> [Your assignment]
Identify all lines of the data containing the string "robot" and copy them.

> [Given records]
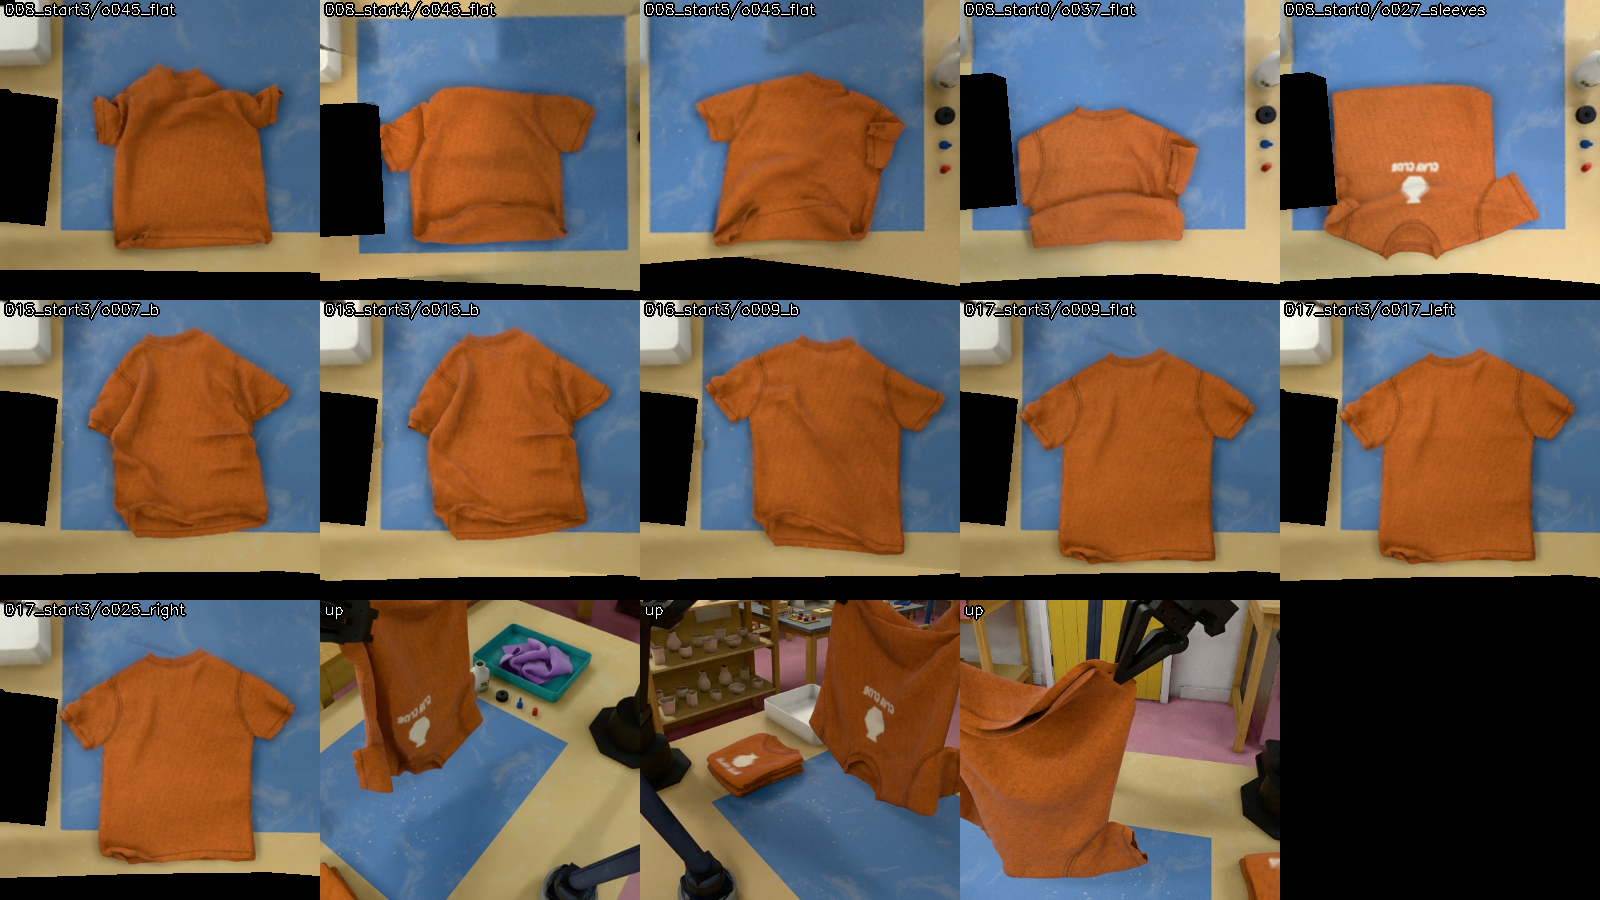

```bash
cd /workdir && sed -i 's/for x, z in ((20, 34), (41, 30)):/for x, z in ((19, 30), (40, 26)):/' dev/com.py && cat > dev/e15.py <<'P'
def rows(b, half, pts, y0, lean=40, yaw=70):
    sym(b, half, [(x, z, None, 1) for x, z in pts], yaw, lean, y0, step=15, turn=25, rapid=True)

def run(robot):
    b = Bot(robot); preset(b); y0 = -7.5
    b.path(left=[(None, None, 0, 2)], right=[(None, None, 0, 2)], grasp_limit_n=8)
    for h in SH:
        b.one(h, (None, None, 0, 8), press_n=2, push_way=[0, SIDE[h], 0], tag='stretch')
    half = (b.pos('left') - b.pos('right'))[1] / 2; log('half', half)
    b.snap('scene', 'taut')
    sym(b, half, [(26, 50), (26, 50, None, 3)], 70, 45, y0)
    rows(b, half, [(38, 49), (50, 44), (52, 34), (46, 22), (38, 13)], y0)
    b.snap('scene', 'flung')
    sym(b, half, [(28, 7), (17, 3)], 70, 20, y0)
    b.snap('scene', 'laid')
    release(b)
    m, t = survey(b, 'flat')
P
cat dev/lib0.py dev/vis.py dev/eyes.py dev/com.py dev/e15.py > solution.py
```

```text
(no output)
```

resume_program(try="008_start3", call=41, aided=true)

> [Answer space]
def run(robot):
    b = Bot(robot); preset(b); y0 = -7.5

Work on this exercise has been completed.